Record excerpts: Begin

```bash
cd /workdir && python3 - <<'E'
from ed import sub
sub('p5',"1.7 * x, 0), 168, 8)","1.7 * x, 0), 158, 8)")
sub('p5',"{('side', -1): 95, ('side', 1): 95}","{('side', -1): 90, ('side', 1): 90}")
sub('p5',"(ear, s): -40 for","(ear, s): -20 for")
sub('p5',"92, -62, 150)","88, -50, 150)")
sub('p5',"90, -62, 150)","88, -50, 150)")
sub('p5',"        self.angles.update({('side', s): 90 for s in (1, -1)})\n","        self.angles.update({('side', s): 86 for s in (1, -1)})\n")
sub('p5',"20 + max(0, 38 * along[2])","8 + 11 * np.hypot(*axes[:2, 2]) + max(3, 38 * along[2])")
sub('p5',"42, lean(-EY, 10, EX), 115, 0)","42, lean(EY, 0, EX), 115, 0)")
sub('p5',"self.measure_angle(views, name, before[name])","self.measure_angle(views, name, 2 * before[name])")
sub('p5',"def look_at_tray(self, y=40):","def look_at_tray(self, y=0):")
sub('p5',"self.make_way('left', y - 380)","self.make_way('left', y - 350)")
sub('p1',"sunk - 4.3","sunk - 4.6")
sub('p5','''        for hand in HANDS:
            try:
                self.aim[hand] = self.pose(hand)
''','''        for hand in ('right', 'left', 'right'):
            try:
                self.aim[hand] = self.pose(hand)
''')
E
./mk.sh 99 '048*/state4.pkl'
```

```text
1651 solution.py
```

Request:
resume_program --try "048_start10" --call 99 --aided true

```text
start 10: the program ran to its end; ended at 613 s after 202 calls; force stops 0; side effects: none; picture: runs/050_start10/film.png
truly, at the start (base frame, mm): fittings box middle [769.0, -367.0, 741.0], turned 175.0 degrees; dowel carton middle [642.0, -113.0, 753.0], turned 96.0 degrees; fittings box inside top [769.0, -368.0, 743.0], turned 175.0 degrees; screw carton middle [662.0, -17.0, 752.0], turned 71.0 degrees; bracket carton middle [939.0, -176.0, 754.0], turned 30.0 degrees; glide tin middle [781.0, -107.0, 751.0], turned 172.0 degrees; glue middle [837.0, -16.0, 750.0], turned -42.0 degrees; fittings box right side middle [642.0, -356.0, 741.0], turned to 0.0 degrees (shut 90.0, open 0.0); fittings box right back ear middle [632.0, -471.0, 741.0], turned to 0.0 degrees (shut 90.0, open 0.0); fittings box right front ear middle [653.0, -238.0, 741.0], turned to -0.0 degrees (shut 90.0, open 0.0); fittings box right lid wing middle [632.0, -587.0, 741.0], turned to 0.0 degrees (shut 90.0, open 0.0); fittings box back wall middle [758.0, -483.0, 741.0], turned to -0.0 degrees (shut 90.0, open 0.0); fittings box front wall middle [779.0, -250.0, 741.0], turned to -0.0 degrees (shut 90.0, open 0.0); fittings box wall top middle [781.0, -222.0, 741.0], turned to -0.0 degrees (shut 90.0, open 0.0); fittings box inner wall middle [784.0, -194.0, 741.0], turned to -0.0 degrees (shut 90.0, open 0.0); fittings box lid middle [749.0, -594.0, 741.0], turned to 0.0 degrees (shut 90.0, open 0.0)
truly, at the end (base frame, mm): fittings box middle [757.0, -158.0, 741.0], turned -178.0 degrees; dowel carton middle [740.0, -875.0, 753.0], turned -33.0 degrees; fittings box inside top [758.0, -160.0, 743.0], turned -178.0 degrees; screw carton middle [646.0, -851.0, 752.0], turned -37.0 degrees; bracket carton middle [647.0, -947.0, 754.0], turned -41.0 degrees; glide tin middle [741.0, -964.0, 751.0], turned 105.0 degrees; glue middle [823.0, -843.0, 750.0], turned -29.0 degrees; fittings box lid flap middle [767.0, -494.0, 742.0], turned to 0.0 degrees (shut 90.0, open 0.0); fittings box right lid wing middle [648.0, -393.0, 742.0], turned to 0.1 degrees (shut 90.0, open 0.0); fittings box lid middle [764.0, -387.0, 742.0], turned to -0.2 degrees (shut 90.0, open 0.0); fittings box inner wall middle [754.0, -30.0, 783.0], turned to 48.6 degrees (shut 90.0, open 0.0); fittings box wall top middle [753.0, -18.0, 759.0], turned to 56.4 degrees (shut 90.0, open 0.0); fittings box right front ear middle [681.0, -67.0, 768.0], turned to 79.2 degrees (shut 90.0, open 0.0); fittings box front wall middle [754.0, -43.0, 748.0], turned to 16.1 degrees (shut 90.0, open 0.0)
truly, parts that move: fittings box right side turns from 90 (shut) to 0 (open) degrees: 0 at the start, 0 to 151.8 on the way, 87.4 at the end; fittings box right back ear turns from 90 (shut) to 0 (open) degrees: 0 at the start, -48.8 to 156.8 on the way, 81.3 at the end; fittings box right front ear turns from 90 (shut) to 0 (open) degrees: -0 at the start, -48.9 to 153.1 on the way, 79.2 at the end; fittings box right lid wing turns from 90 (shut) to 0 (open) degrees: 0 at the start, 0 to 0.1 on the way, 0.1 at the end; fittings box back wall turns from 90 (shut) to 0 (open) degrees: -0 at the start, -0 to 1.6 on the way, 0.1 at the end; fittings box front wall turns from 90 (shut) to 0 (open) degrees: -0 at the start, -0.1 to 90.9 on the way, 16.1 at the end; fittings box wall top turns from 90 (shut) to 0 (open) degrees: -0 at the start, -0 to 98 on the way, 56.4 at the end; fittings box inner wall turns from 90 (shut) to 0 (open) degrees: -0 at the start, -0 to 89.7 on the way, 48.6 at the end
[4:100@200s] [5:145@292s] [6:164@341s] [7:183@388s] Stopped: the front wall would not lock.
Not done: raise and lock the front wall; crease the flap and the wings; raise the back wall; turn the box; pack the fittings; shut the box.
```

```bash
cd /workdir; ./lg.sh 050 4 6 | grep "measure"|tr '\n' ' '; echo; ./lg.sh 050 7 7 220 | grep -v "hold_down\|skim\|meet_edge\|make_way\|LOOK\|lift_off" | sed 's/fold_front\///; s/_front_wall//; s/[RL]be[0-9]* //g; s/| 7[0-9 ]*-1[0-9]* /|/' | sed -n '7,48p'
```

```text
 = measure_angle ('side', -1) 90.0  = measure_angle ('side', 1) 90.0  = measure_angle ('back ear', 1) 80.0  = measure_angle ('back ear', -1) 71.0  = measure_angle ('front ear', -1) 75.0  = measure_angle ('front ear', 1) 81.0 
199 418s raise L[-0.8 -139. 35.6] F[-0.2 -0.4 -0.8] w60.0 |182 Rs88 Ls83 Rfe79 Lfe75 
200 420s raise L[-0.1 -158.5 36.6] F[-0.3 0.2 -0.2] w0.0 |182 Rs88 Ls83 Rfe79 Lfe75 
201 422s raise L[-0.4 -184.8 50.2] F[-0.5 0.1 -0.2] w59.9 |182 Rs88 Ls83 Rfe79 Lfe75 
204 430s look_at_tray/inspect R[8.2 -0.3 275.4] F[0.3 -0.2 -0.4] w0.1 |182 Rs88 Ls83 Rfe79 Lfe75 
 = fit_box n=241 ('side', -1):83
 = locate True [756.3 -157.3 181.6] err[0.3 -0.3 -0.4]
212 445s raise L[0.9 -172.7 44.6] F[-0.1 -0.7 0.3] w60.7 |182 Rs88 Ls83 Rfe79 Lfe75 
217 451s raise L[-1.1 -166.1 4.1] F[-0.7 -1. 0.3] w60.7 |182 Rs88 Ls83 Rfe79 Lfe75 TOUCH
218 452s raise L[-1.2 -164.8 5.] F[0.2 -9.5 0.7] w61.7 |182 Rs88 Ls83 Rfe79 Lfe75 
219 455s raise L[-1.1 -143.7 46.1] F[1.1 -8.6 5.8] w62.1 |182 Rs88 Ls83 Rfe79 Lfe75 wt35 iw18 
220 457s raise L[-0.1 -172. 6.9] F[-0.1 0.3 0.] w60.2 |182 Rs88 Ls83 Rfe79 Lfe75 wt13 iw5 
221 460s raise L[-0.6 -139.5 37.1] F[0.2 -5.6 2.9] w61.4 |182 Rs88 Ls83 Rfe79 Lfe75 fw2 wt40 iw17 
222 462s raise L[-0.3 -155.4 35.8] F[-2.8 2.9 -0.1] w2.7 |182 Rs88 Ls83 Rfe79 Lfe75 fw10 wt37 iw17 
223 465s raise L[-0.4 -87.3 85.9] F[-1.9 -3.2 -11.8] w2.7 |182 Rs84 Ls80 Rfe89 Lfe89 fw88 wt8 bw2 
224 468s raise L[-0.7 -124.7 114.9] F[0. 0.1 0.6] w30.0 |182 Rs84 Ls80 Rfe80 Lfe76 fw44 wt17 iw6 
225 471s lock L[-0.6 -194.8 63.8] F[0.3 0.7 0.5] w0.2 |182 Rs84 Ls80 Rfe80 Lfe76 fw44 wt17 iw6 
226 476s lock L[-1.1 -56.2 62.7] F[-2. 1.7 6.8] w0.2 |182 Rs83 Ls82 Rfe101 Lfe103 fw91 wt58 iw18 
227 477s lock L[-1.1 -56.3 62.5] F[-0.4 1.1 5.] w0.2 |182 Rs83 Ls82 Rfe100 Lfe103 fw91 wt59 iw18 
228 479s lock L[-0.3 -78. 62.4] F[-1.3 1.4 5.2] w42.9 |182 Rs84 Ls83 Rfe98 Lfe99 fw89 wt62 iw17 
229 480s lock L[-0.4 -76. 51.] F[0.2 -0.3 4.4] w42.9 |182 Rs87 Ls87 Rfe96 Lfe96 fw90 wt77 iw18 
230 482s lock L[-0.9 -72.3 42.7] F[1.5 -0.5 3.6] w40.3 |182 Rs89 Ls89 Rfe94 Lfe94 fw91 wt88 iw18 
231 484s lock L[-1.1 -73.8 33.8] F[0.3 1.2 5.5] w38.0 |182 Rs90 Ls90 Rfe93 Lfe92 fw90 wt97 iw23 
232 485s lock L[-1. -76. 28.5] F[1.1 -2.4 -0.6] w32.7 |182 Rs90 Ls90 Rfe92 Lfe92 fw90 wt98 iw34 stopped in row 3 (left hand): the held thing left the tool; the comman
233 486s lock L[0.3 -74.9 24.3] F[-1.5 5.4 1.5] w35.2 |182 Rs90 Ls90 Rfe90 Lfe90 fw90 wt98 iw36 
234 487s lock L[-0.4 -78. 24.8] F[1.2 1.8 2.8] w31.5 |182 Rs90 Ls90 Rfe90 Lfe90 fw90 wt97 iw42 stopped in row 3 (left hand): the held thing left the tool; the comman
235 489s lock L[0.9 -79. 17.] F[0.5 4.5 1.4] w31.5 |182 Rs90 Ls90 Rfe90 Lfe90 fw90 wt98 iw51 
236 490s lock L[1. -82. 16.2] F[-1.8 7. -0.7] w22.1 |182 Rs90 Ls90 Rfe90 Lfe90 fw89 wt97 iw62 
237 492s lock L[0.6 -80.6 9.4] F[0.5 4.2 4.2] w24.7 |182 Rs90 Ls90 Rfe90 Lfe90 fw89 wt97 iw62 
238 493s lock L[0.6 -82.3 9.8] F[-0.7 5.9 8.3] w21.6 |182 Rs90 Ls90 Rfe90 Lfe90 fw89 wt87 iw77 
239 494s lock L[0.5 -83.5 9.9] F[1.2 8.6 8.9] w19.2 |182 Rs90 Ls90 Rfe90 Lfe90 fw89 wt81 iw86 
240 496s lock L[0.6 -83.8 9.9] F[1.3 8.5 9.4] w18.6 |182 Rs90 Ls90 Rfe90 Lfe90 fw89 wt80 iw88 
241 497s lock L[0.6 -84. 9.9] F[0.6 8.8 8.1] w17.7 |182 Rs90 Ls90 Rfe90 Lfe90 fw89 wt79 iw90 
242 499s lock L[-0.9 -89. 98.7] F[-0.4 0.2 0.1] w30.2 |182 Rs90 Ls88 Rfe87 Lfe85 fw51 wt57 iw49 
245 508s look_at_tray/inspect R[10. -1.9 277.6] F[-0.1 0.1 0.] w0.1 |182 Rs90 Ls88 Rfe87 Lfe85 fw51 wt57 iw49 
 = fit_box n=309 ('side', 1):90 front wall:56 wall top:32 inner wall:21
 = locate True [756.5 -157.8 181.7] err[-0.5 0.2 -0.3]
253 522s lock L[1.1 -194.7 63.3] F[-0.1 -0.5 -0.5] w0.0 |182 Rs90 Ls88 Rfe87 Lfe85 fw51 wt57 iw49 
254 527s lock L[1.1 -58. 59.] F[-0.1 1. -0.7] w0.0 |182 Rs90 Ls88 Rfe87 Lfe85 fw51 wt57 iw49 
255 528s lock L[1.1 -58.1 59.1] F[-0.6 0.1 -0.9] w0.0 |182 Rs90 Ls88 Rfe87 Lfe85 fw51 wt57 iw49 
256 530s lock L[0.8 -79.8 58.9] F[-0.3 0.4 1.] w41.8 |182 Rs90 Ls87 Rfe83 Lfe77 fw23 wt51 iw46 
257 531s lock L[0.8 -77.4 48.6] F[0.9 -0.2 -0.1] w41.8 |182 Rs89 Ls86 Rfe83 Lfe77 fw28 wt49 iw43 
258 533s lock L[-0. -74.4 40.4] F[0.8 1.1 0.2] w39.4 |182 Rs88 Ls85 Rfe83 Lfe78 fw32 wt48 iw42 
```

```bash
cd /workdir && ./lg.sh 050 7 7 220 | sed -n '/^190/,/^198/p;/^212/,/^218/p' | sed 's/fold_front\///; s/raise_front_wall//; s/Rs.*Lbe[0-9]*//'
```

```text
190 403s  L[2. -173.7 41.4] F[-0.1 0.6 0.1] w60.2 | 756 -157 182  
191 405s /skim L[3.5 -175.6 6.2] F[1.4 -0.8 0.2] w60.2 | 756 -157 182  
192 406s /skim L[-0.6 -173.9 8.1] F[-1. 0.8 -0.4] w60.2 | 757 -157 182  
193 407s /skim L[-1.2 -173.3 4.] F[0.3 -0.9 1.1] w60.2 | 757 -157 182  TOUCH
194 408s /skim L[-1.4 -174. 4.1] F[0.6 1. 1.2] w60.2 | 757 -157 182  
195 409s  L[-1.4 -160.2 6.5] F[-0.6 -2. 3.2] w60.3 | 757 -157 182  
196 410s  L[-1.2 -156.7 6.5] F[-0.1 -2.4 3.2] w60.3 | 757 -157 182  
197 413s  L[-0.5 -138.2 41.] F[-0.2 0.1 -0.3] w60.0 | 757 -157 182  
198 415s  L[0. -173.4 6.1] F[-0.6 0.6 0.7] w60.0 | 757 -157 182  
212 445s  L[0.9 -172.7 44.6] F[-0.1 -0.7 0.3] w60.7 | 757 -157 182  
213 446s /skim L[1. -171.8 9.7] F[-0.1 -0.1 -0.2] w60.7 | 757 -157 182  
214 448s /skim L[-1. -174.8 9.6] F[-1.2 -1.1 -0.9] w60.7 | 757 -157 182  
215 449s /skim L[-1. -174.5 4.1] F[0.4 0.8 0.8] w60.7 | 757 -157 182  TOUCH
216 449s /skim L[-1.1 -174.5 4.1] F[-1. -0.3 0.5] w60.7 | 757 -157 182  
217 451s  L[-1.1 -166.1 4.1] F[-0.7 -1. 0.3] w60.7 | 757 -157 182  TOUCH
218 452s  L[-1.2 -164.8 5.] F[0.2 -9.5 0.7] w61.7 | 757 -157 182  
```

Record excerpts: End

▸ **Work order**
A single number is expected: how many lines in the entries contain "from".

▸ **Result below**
2